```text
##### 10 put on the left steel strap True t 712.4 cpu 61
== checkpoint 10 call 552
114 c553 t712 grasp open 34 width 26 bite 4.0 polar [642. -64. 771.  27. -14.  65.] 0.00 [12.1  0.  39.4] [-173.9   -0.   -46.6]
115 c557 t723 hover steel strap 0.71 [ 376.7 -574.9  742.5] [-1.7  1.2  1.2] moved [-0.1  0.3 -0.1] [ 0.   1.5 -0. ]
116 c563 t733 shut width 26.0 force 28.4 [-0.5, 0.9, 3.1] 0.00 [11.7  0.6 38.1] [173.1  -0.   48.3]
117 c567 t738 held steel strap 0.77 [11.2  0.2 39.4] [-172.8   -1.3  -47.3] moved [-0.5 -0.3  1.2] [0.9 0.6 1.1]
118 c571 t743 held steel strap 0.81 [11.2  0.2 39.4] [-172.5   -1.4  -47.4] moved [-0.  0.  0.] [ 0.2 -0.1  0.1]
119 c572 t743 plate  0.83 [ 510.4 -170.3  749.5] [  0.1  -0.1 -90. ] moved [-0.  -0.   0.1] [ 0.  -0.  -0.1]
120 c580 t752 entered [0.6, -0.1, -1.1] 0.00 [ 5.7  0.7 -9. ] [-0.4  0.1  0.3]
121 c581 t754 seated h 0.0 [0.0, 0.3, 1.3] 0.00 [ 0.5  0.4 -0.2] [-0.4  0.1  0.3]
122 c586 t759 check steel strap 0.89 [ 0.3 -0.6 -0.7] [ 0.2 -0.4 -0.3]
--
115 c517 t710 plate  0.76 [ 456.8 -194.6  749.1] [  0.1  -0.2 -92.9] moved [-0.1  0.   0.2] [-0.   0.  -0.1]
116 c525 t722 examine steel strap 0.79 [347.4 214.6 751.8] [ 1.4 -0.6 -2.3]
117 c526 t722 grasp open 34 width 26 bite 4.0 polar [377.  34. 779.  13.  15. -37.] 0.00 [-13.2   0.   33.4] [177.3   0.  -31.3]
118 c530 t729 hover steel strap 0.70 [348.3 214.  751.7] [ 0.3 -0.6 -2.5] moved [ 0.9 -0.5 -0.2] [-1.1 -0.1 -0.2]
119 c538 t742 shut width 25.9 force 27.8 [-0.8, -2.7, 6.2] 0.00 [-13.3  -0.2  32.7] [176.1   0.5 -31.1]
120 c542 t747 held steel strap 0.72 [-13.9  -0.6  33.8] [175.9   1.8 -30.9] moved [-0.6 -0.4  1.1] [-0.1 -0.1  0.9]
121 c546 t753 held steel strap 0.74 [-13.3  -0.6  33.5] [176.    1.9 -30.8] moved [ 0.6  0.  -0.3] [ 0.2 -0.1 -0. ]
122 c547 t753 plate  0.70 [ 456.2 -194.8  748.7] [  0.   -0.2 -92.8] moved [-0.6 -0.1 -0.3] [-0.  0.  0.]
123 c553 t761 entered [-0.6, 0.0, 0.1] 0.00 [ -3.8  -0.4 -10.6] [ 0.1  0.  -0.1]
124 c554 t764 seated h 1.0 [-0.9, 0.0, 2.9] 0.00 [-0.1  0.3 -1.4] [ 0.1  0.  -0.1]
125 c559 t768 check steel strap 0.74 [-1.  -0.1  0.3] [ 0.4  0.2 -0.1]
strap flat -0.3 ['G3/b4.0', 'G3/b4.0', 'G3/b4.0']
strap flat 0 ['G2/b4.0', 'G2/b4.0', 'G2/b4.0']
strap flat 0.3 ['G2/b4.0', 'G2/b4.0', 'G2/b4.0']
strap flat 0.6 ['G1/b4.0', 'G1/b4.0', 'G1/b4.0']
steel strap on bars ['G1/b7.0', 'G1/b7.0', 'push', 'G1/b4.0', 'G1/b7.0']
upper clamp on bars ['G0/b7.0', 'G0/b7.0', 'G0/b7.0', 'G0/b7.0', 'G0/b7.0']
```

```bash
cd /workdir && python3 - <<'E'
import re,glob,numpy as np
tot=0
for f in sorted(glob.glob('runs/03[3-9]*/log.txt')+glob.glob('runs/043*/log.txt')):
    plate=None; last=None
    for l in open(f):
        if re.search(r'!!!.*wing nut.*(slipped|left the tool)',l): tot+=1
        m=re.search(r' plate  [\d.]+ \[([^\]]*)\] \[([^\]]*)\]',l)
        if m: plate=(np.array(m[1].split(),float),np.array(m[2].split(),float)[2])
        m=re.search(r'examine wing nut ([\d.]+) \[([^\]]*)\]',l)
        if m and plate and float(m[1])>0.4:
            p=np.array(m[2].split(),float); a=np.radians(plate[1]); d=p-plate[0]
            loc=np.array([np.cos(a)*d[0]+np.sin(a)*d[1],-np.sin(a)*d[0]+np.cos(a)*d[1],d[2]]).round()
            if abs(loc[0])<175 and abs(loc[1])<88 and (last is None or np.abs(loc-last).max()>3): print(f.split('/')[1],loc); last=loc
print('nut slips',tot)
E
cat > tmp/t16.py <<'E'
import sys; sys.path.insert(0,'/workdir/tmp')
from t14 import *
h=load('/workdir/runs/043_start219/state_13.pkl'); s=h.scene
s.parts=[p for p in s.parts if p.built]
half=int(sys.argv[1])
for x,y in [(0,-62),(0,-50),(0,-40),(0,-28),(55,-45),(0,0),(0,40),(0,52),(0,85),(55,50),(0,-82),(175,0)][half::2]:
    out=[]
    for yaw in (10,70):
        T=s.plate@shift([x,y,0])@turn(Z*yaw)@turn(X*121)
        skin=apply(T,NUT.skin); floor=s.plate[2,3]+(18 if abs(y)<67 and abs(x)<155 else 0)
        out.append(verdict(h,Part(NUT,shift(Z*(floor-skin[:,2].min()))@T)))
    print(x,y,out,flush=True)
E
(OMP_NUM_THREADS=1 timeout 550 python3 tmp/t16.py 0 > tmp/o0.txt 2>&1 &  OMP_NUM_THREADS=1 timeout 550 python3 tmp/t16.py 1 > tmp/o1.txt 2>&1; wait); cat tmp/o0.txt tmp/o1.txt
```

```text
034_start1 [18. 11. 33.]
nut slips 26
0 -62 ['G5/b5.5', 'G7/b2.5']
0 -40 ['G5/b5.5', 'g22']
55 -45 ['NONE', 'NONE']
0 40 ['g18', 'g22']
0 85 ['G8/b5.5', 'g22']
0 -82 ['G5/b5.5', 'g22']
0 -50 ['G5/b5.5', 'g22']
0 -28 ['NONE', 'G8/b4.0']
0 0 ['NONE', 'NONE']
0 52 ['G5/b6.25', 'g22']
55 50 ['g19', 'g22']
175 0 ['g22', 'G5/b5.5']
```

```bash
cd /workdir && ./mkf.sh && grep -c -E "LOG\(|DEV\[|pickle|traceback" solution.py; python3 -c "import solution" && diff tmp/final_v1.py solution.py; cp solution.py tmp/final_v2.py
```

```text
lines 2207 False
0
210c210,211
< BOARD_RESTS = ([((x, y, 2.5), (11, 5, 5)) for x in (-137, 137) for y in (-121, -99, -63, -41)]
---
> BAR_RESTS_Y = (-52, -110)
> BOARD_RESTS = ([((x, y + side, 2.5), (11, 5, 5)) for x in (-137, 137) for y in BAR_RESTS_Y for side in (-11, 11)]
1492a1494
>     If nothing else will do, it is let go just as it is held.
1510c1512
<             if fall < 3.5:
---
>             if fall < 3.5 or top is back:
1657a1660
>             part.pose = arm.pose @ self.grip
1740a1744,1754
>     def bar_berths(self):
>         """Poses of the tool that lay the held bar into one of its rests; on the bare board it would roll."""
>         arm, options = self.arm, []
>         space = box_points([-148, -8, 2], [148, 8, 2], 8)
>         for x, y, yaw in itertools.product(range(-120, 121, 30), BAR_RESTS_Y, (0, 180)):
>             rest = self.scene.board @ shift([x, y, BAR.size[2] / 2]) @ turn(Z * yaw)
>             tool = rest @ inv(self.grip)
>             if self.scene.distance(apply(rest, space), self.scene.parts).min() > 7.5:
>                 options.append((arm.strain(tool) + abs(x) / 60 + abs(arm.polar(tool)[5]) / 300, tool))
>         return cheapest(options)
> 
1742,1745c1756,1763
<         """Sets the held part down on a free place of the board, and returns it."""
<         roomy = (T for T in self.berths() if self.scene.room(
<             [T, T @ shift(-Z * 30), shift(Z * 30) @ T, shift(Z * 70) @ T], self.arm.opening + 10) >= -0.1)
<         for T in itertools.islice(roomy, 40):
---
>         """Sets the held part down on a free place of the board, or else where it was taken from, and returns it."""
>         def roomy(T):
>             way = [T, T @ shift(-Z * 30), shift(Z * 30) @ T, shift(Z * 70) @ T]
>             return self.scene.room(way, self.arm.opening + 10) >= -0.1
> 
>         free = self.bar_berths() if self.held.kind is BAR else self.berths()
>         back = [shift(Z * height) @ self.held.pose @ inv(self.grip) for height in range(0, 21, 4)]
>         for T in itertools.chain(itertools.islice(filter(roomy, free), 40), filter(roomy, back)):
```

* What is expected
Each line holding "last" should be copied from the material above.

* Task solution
    plate=None; last=None
            if abs(loc[0])<175 and abs(loc[1])<88 and (last is None or np.abs(loc-last).max()>3): print(f.split('/')[1],loc); last=loc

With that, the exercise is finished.